そんな彼女を見た俺は、なんとなくだが、本で学べるものではないと思ったので、我が家の庭師や料理人、用務員を紹介してやったのだ。
実際にそれらを本業とするプロの人間から直接指導を受け、体験することで、一人でもすぐに実践できそうだ、と言って、彼女はとても喜んでくれた。
確かあの時、初めて俺に心からの笑顔を見せてくれたような気がする。
……可愛かったな。
と、俺が彼女との思い出に浸っていると、王太子とフリッツ・オークモスが何やらコソコソ話しを始めた。
「……家庭菜園? 料理人? ……ディ、ディーアイワイ? ……とはなんだ? ……君はわかるか?」
「家庭菜園と料理人まではわかりますが、ディーアイワイは……申し訳ございません殿下、存じあげません……。」
っふ、都会っ子だな……。
「DIYは、ざっくり言えば大工仕事のことです。王太子殿下や侯爵家のご子息には縁のない言葉ですよ、お気になさらないでください。」
「……しかし、彼女はなぜ大工仕事の本を……?」
「家庭菜園と料理についてもです。まさか、自分で野菜を育て、調理して食事をするつもりだということでしょうか……。」
各々がイヴリンの行動について勝手に考察しているその様子を、俺は客観的に見ていたが、なかなかに面白い。
そして二人は最後には視線を上に向け、妄想を膨らませたのだろう……。
「「……イヴリンの手料理……か。」」
と、同時に呟き、勝手に頬を染めていた。
おい、そこハモるな。似た者同士か。
それに、なんか話が反れているぞ。
俺は心の中で盛大にツッコミを入れながら、目を細めて無言で二人を眺めていたのだった。
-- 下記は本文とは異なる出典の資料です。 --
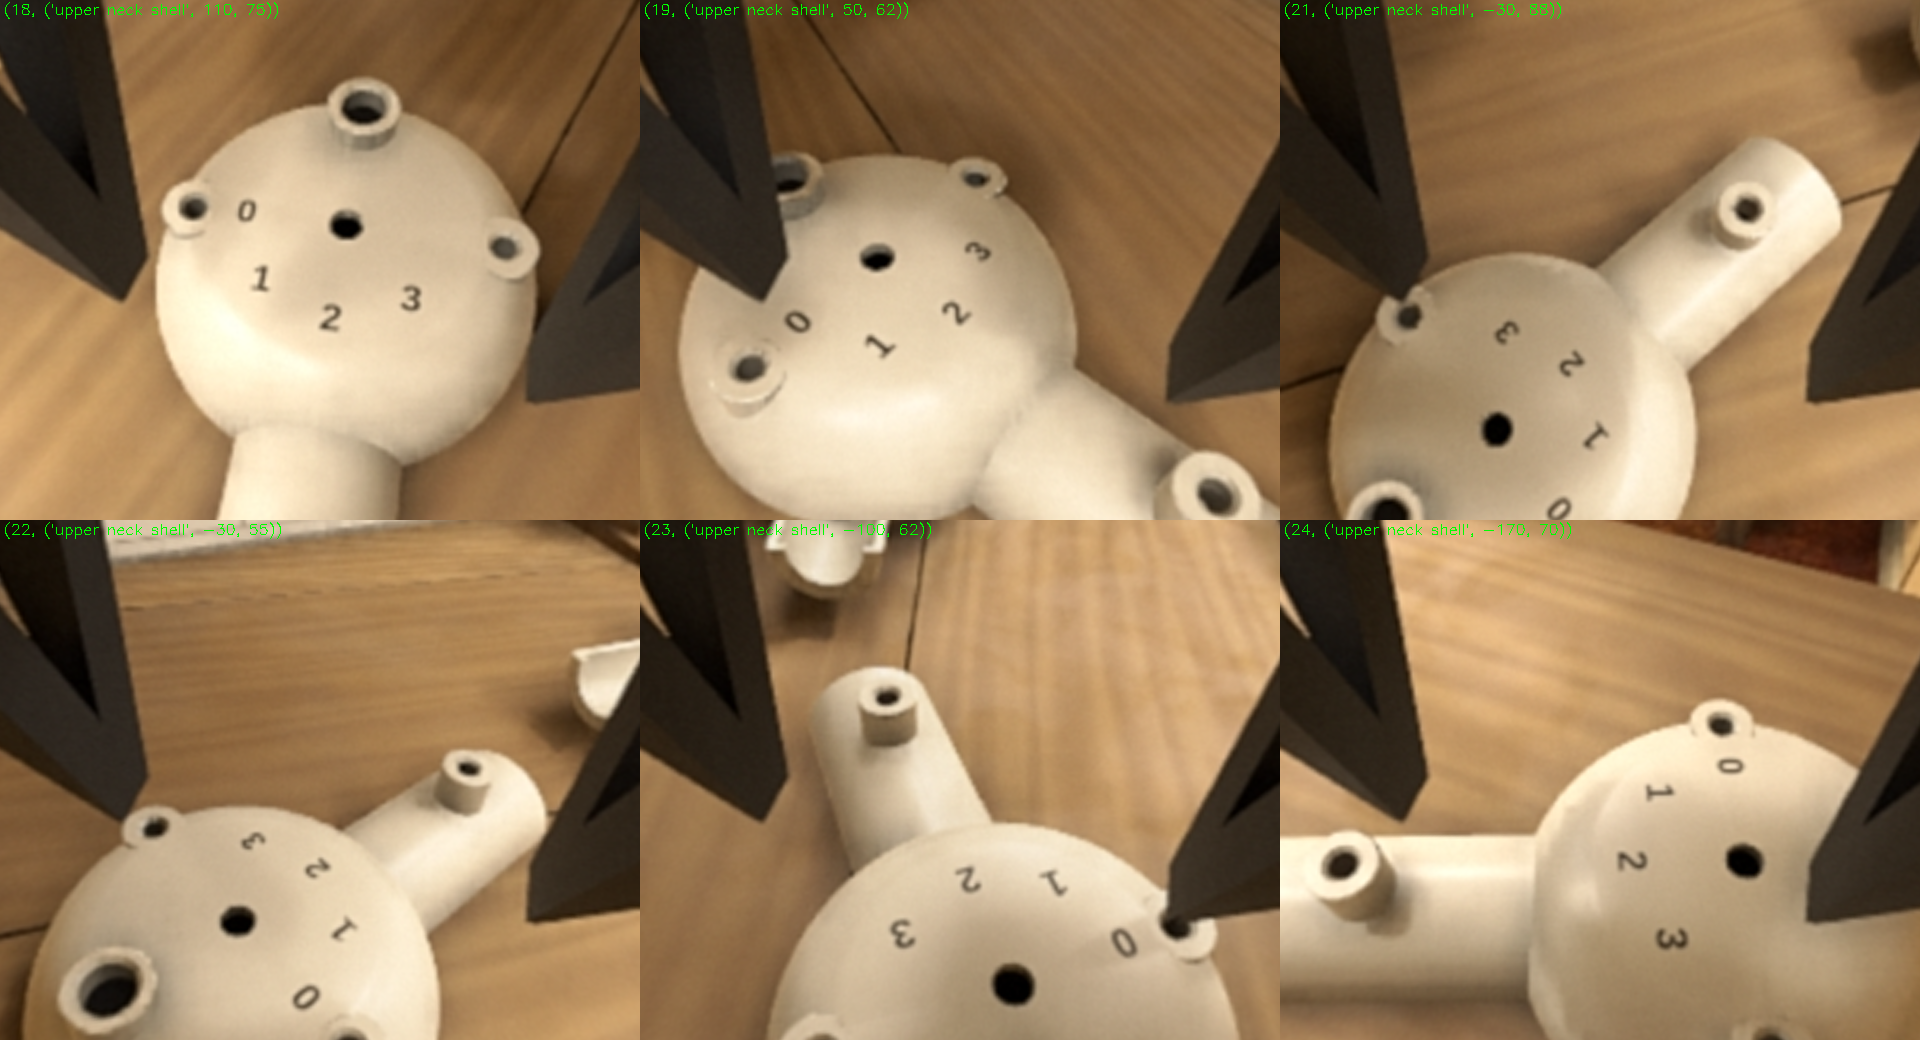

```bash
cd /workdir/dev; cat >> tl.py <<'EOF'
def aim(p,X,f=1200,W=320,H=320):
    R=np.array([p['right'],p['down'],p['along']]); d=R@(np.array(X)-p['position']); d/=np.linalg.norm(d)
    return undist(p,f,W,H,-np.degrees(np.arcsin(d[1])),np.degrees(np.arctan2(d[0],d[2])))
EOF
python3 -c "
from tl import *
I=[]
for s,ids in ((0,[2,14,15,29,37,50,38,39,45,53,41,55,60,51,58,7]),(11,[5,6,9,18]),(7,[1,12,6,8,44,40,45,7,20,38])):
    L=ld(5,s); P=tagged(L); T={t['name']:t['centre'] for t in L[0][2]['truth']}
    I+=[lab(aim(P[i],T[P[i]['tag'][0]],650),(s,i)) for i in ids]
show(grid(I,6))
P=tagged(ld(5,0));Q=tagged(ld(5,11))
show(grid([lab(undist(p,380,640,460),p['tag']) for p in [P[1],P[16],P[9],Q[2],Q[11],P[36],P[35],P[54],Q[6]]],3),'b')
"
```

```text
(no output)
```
最終的に二人は、“イヴリンの消息が掴めたら教え合おう”と……お前が一番絶対に教えないくせに、何言ってんだ、と思うような事を言って、慌ただしく帰って行った。
イヴリン、あの二人には絶対に見つかるなよ。
イヴリン……俺だけが君の居場所をわかっていればいい。何かあればすぐに駆けつけるからな。